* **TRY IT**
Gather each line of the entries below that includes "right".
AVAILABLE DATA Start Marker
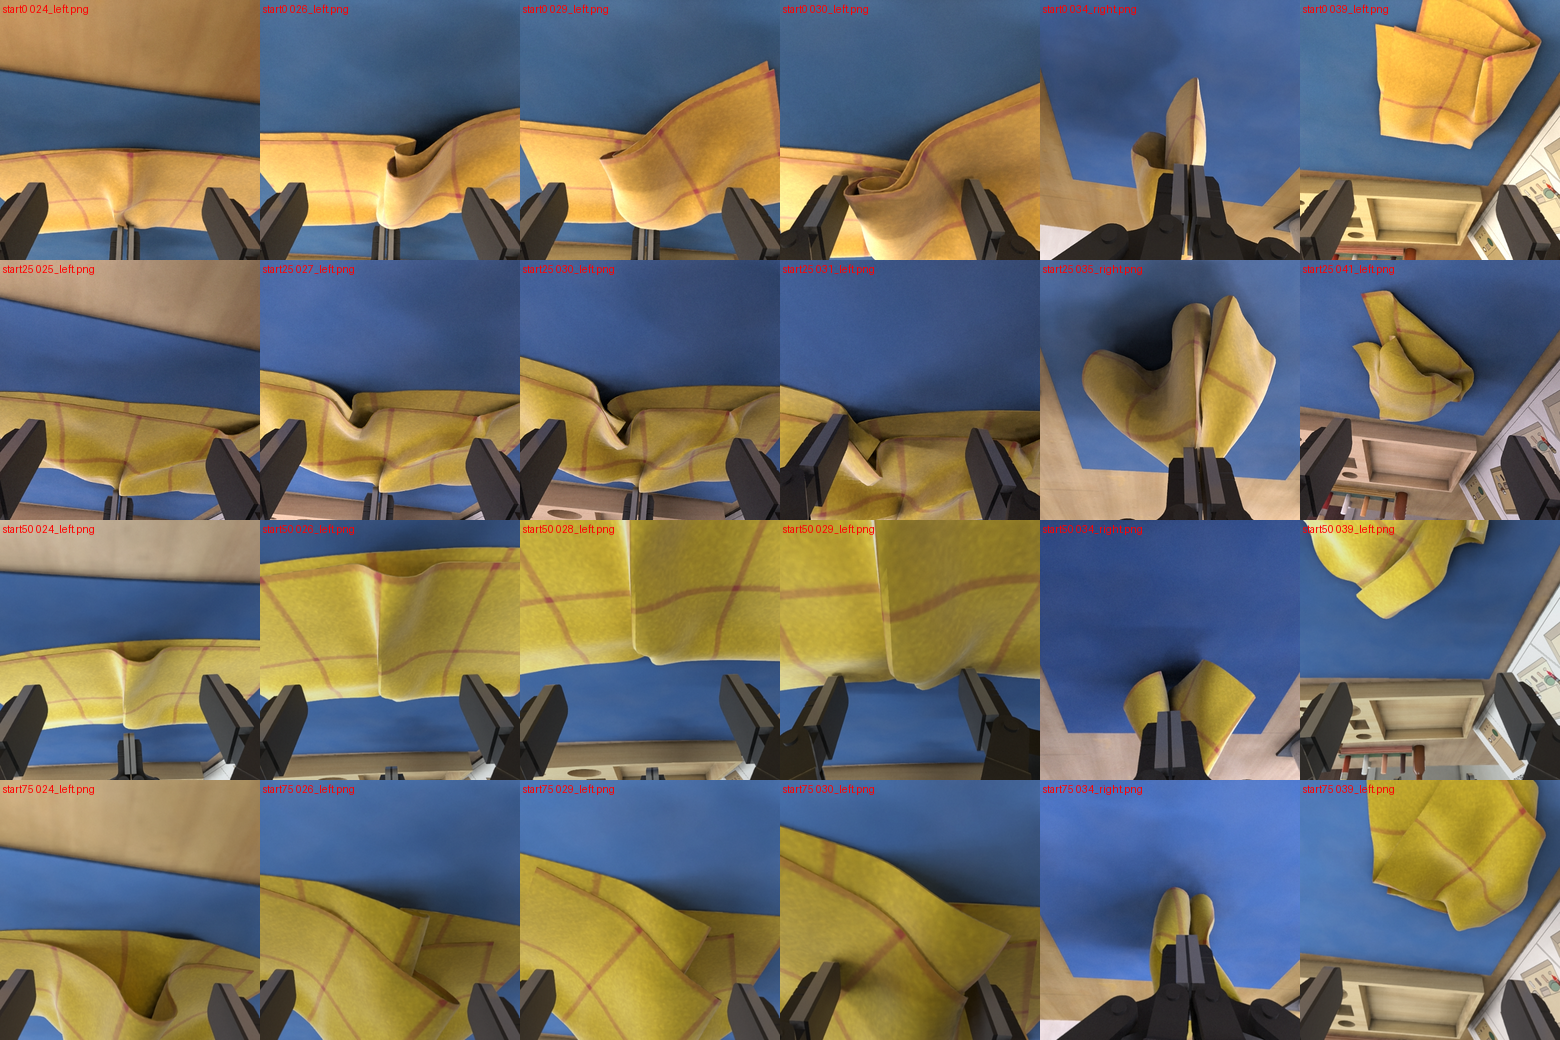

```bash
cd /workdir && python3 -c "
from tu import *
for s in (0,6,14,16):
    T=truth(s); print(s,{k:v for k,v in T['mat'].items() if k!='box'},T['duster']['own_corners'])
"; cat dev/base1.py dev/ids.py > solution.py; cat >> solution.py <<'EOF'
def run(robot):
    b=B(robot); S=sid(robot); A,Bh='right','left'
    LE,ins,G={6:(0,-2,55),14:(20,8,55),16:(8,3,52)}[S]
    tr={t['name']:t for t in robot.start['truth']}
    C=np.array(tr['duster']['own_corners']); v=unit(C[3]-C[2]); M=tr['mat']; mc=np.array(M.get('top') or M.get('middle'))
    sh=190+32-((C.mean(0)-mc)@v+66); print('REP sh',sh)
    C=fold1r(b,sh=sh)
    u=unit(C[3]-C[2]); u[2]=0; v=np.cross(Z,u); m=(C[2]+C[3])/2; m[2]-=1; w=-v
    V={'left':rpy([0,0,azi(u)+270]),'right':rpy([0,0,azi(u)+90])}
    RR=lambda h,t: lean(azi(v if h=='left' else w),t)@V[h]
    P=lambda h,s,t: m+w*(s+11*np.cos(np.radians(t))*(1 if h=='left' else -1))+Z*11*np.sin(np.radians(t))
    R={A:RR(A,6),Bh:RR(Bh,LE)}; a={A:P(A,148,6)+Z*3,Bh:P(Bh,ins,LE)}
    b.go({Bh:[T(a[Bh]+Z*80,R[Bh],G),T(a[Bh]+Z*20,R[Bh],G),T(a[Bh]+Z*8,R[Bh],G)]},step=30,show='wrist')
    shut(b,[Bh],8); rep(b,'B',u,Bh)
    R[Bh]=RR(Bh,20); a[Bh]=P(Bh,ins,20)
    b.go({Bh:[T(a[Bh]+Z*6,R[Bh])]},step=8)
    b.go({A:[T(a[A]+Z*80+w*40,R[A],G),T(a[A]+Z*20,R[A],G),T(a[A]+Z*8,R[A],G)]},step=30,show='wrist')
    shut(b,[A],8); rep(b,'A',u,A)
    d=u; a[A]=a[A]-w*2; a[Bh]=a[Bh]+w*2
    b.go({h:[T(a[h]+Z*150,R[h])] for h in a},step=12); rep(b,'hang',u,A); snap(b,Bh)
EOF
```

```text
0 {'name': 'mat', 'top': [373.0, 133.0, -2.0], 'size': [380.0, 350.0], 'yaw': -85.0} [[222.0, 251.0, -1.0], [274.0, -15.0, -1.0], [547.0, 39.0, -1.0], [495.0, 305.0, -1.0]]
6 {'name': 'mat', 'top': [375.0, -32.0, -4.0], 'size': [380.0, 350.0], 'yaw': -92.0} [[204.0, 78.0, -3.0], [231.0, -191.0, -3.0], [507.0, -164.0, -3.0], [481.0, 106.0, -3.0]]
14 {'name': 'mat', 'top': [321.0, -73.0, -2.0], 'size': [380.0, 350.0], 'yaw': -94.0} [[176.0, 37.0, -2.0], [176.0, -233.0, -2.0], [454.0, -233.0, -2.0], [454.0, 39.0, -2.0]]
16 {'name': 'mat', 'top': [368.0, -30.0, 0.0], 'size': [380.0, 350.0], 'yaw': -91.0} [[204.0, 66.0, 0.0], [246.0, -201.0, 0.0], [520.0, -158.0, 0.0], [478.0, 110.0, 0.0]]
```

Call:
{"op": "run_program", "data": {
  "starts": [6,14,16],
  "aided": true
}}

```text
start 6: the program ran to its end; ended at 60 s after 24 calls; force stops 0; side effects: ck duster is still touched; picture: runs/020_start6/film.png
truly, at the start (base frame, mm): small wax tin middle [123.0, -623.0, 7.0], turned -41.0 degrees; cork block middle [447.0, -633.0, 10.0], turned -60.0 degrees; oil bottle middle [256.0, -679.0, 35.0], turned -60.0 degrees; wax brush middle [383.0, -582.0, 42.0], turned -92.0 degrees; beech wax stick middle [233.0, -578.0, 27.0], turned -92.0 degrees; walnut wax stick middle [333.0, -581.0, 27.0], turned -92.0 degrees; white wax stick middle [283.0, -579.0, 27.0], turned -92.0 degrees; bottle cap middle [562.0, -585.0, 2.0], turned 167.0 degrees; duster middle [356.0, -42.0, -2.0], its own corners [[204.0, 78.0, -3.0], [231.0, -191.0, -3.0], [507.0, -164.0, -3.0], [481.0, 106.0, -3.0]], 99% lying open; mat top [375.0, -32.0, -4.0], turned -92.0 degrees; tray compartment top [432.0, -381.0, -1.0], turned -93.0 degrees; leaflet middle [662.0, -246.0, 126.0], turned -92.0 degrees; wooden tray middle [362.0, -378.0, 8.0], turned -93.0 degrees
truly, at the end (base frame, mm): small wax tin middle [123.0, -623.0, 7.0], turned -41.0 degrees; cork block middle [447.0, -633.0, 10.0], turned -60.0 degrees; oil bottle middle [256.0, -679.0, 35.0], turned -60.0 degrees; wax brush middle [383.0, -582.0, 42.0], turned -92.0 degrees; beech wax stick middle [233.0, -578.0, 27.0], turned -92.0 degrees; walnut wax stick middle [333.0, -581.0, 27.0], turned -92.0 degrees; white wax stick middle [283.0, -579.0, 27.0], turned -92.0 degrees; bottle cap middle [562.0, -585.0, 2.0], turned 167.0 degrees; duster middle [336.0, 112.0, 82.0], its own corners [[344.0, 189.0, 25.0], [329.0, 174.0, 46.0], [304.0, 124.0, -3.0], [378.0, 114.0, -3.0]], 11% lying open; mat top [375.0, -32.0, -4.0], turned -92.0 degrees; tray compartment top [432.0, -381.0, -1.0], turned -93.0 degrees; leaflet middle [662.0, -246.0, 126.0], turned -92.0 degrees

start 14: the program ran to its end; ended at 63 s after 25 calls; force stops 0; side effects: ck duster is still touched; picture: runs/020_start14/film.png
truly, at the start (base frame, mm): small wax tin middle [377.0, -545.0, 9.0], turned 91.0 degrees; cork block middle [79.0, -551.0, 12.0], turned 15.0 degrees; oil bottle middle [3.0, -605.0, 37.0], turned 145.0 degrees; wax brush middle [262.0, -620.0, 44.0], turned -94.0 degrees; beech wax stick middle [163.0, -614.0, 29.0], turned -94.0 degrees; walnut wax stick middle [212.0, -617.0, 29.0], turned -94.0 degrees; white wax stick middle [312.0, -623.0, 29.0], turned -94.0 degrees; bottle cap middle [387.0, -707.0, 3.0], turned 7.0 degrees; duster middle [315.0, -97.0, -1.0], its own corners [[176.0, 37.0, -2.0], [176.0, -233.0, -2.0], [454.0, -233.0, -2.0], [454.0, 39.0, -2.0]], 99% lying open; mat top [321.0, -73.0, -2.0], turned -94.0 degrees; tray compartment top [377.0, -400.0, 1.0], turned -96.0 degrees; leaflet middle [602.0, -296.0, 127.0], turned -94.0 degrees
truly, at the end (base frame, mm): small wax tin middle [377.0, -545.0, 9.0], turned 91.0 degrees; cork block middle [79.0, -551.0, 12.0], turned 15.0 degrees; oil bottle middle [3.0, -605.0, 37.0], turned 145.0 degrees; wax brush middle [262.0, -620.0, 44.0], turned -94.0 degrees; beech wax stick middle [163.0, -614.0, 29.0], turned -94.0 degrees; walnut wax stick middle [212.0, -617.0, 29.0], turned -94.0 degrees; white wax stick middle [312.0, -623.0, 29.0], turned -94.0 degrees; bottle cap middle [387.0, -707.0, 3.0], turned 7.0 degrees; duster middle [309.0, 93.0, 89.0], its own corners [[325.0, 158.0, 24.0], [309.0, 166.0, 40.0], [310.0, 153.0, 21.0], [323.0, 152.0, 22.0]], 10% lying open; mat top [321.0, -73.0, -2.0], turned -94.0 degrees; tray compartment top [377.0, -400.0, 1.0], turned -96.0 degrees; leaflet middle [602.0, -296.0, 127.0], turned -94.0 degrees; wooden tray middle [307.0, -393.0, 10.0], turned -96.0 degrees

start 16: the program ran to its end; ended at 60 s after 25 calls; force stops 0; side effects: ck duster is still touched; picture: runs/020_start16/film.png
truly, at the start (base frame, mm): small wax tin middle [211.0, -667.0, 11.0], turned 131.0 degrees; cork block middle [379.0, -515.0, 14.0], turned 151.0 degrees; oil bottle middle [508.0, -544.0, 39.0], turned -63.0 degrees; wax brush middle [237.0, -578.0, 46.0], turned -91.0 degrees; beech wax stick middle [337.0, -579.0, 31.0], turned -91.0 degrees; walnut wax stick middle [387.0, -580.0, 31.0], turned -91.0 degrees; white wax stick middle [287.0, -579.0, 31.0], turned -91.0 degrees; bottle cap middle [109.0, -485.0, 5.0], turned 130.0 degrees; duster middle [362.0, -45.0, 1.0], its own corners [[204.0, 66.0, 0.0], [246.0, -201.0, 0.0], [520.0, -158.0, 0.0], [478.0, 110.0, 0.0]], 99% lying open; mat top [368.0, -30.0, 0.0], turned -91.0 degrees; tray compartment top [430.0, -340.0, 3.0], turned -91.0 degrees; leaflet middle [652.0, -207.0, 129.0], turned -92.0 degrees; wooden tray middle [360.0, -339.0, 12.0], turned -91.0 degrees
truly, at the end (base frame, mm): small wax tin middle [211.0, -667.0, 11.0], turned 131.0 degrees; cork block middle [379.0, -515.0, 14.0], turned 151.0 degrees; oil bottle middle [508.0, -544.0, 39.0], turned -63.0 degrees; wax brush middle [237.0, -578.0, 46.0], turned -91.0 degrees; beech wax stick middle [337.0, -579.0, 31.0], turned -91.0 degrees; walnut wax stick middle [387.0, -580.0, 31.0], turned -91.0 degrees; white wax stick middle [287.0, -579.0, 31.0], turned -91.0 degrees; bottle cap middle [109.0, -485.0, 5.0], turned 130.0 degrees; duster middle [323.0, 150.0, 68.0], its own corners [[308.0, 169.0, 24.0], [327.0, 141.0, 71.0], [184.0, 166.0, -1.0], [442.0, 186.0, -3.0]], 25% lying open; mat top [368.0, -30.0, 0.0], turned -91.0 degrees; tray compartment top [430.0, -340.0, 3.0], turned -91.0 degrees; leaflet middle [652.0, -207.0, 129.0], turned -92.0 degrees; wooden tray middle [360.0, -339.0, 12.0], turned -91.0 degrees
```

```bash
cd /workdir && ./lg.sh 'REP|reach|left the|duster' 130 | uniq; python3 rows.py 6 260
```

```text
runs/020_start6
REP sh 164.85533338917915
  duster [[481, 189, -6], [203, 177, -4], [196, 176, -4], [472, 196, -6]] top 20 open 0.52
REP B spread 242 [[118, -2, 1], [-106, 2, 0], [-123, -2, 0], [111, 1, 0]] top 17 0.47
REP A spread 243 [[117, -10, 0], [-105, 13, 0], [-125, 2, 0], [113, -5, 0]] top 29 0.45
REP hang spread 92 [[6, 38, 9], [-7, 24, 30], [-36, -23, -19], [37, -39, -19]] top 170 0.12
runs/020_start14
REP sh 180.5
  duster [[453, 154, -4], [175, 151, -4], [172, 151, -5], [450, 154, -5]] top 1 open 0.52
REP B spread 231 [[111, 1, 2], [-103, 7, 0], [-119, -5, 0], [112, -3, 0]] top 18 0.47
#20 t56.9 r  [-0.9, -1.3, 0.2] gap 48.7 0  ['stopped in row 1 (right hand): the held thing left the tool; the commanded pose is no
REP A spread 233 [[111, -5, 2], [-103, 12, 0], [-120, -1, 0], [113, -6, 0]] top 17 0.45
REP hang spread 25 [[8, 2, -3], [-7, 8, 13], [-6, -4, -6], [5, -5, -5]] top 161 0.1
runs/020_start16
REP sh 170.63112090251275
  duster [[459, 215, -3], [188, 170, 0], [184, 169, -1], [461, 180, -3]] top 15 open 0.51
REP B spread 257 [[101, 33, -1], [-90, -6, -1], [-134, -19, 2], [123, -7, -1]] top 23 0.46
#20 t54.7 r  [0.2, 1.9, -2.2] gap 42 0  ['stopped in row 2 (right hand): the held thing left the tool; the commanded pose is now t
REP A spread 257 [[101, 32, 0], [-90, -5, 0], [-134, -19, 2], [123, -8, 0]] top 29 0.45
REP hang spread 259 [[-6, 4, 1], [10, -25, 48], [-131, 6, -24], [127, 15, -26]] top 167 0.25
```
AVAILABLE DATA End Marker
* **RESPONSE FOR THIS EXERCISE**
    b=B(robot); S=sid(robot); A,Bh='right','left'
    V={'left':rpy([0,0,azi(u)+270]),'right':rpy([0,0,azi(u)+90])}
#20 t56.9 r  [-0.9, -1.3, 0.2] gap 48.7 0  ['stopped in row 1 (right hand): the held thing left the tool; the commanded pose is no
#20 t54.7 r  [0.2, 1.9, -2.2] gap 42 0  ['stopped in row 2 (right hand): the held thing left the tool; the commanded pose is now t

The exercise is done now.